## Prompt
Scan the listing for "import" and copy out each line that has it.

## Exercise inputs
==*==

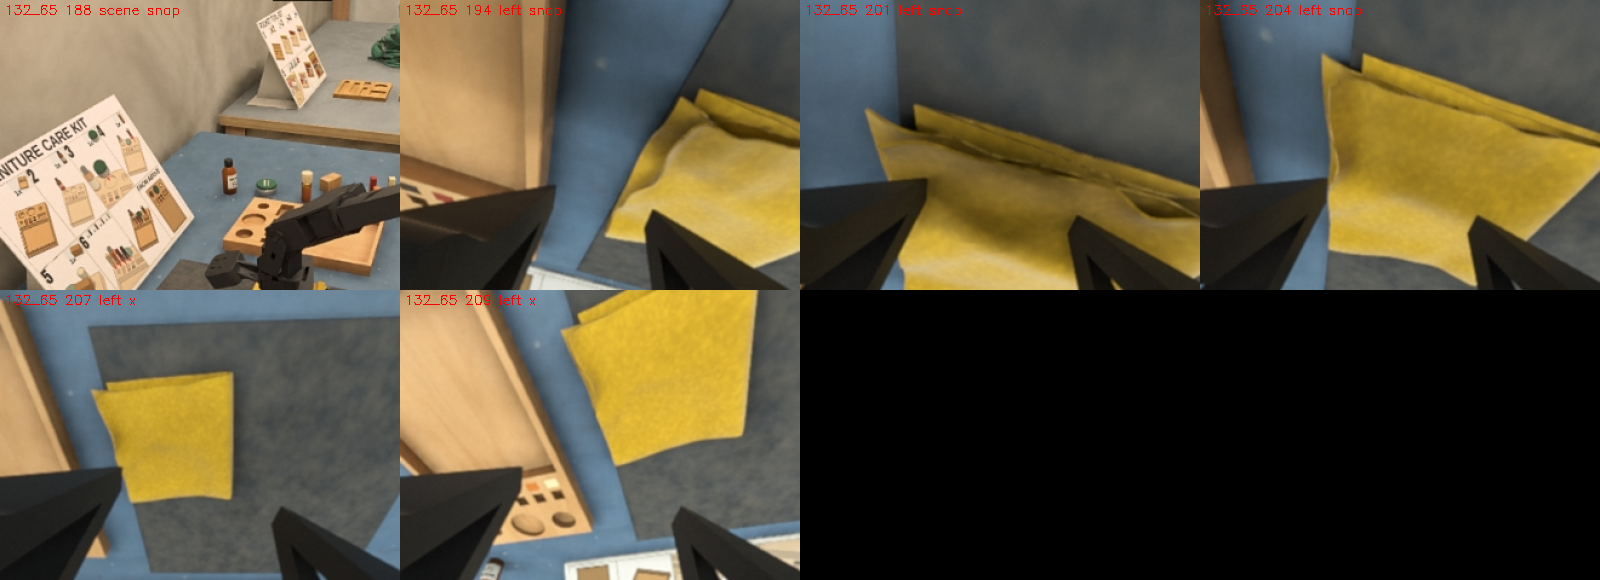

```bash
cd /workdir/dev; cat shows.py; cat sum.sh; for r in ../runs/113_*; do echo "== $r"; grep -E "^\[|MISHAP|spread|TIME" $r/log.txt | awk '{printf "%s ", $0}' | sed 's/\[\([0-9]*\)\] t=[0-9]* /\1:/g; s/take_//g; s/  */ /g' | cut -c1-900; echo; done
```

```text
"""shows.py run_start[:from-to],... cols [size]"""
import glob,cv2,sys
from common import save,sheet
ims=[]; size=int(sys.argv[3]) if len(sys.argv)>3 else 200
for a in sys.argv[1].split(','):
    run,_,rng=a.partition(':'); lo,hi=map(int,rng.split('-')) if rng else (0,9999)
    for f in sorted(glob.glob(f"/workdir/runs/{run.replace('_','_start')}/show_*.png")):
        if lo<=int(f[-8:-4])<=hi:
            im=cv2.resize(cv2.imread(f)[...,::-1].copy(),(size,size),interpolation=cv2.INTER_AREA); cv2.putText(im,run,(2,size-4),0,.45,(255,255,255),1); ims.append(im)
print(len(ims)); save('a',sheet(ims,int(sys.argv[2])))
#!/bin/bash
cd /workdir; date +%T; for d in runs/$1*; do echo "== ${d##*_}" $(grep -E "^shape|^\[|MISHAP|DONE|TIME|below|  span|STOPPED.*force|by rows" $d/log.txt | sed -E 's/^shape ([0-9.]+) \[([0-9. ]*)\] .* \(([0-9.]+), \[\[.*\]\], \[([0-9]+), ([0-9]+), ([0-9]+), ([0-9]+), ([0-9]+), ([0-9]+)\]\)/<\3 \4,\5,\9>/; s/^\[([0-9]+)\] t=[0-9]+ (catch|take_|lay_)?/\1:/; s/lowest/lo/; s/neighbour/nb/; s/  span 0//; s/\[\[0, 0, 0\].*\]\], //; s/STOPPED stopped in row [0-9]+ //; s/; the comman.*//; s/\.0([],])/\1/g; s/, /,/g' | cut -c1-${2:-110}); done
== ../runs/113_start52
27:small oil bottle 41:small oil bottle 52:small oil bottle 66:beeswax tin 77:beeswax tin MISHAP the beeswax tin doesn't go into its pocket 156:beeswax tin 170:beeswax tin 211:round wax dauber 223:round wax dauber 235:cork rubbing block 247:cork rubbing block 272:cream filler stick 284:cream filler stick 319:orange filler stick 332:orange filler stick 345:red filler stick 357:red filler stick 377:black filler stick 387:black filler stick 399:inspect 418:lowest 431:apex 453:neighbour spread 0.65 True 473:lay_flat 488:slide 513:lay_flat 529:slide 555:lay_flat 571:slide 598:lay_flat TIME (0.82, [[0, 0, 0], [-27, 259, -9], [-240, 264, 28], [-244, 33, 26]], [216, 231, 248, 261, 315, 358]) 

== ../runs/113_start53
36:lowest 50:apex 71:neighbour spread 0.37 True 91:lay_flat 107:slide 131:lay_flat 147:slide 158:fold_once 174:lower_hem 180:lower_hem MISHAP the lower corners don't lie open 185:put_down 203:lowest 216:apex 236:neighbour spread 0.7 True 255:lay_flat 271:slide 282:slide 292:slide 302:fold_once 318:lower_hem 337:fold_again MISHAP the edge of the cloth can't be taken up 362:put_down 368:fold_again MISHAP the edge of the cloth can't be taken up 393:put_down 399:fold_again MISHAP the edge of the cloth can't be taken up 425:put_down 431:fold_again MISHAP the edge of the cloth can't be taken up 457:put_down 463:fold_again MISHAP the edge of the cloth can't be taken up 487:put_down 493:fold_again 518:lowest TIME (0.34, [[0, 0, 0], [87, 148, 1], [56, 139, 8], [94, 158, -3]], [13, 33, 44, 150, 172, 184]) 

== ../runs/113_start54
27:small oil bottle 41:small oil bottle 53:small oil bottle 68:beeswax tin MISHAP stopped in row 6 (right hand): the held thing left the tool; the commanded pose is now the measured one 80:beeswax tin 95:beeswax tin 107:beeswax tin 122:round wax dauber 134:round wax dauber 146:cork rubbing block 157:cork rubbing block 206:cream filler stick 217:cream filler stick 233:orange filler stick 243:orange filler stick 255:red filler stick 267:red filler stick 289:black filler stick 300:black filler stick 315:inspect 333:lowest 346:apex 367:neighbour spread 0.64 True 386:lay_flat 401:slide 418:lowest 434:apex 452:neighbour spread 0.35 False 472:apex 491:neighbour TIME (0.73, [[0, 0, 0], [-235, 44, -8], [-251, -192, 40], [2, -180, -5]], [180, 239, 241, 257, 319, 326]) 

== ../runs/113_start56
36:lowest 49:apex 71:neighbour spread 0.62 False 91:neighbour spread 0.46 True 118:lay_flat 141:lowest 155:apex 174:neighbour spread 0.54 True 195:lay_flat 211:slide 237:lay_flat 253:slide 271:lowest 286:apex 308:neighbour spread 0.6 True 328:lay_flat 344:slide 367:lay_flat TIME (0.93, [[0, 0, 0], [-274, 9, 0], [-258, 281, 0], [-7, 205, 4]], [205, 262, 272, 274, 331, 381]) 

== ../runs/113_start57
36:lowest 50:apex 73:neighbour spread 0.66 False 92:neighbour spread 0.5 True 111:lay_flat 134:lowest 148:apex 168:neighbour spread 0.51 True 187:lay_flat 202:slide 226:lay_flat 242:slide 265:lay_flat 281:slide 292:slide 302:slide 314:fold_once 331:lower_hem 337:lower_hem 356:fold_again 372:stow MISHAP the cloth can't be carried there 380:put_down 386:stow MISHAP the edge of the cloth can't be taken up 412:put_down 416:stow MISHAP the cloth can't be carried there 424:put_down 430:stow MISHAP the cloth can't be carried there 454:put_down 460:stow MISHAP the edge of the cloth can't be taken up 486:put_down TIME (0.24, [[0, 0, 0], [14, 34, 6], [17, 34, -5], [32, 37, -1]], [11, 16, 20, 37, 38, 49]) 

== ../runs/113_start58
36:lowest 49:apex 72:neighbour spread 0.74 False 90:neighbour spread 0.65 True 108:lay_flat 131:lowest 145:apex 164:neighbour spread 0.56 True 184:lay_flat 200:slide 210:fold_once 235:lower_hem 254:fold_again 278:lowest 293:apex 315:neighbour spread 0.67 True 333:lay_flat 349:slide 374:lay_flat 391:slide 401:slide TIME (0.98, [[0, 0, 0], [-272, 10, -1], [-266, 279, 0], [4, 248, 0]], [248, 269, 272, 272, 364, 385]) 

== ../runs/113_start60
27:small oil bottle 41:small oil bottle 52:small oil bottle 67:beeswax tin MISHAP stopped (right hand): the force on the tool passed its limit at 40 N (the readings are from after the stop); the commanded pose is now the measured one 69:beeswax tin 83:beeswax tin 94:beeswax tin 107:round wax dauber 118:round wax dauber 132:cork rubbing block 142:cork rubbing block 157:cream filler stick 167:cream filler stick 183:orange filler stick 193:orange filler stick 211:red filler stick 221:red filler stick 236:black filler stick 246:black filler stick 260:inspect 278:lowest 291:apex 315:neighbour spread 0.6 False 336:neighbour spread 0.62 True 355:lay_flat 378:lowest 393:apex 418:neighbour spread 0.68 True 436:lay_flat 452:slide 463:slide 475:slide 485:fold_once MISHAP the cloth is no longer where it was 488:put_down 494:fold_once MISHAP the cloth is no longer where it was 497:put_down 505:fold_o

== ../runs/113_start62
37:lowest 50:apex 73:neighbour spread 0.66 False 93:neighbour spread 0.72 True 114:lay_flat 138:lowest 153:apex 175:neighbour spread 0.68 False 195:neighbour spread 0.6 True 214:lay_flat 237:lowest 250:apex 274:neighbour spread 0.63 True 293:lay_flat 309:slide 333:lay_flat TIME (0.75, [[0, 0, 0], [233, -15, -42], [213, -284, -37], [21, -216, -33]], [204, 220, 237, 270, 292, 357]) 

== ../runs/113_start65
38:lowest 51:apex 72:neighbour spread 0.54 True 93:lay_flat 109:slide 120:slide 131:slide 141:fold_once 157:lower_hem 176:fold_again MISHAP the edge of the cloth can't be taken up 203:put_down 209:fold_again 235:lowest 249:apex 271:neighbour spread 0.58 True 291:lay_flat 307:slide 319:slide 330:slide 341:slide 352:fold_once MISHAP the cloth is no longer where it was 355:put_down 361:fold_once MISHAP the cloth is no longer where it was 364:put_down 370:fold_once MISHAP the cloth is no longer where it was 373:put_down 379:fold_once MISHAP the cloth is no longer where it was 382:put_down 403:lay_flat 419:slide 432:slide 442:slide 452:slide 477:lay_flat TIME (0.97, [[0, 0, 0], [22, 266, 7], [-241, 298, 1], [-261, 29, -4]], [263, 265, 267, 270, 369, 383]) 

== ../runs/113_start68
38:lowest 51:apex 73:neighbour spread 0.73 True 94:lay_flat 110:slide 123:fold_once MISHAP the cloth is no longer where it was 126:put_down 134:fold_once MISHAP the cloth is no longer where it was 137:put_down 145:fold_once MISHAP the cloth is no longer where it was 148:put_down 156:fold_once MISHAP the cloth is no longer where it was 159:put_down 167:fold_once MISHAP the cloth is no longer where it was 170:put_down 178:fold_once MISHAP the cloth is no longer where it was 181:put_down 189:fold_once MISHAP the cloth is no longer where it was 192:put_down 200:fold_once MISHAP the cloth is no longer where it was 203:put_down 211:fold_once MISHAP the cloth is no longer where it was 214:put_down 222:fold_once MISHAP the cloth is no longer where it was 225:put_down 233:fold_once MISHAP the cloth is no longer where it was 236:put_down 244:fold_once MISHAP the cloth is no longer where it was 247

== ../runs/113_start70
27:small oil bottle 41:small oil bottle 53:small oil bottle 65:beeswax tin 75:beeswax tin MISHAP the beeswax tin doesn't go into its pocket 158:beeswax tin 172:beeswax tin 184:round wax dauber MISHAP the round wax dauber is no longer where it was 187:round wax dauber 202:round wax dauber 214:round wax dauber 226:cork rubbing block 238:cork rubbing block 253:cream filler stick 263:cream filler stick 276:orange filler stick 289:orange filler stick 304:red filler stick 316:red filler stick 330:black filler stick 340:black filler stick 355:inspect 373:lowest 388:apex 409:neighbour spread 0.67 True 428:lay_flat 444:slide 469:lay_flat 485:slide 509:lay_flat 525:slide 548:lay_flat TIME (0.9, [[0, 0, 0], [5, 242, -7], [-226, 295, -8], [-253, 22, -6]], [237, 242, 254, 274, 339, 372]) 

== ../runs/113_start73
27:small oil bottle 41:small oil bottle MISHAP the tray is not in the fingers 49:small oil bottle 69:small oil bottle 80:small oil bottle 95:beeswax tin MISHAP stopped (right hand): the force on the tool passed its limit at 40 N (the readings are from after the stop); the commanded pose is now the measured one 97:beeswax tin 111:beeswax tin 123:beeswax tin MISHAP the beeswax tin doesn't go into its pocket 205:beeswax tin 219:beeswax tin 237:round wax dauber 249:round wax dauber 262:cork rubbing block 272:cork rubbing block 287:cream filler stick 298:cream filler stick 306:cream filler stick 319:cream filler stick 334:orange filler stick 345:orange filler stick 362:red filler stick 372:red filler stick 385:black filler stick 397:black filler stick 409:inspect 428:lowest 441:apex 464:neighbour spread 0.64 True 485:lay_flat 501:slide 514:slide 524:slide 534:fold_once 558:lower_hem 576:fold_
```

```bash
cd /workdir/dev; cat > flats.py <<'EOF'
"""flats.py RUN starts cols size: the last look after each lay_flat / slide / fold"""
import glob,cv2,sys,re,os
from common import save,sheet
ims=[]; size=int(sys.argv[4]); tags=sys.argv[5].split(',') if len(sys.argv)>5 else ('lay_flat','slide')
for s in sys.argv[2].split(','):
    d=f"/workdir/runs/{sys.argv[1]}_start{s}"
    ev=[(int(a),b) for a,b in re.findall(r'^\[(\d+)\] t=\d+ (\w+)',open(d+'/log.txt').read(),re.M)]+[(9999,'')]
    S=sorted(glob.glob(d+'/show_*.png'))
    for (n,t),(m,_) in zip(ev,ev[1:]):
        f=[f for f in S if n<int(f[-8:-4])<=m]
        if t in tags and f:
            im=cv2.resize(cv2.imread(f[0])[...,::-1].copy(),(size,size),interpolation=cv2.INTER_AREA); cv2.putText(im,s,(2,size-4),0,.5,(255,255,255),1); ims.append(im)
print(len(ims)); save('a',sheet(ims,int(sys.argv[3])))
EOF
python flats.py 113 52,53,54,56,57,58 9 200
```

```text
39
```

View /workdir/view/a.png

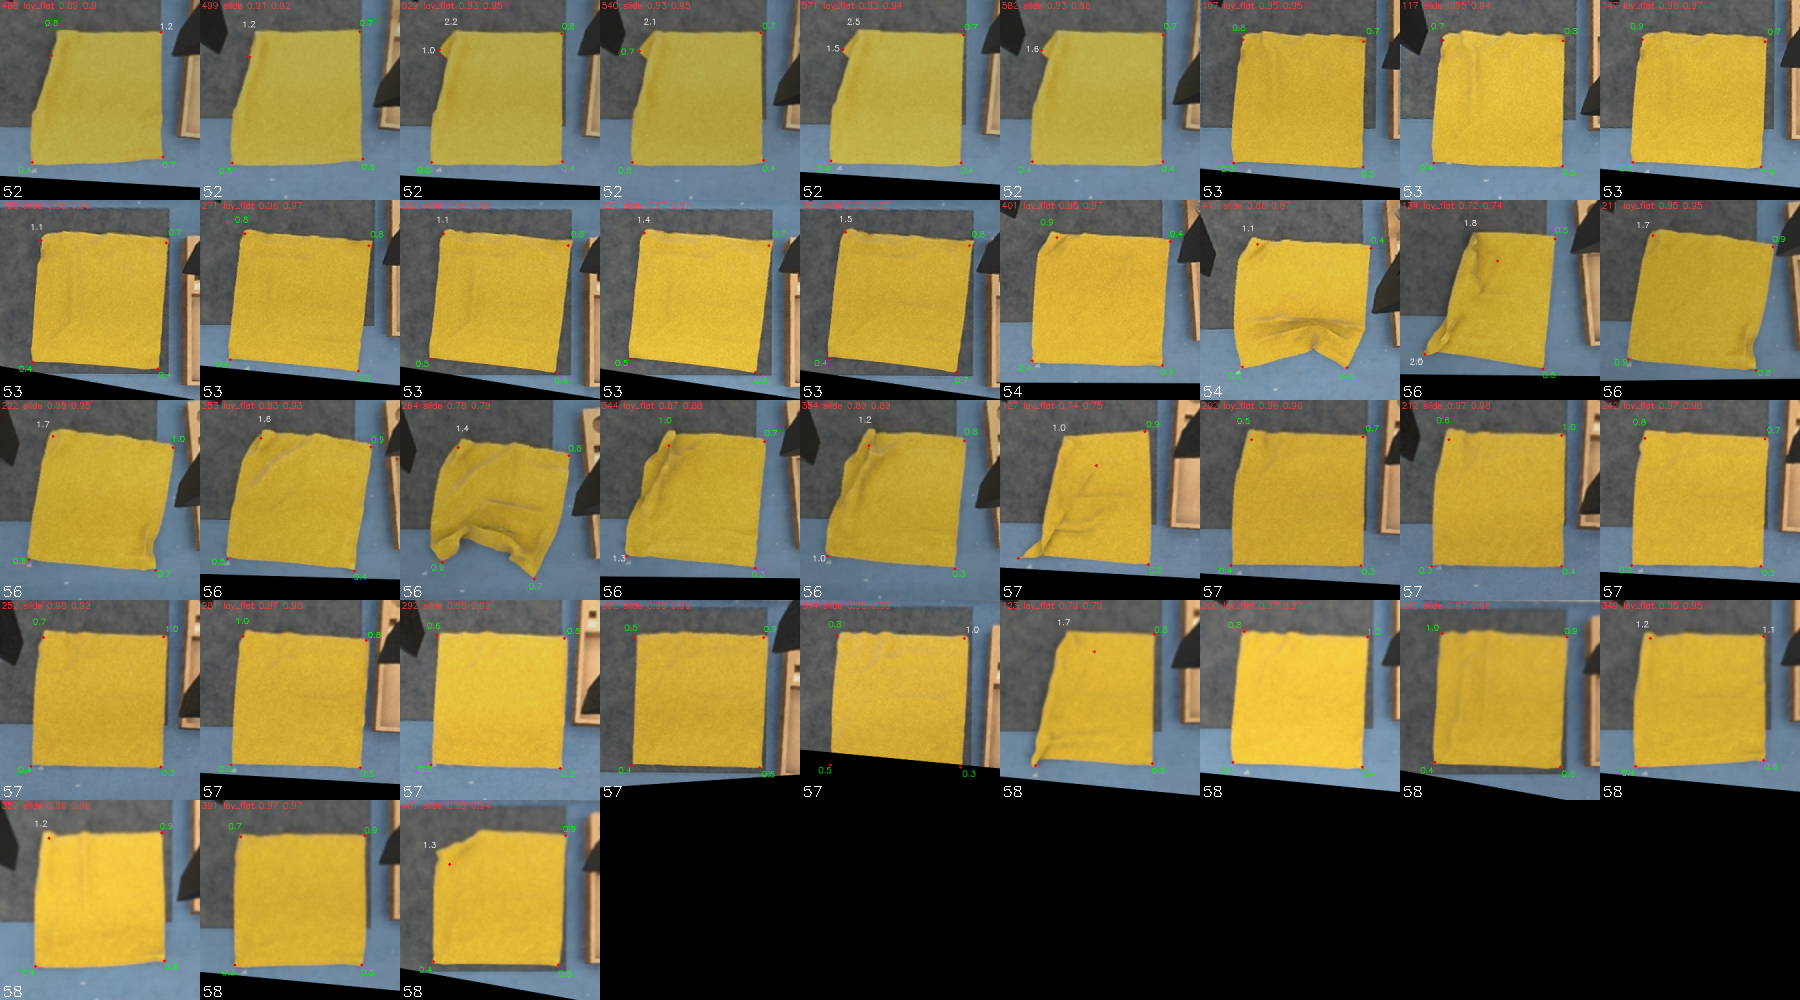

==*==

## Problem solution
import glob,cv2,sys
from common import save,sheet
import glob,cv2,sys,re,os
from common import save,sheet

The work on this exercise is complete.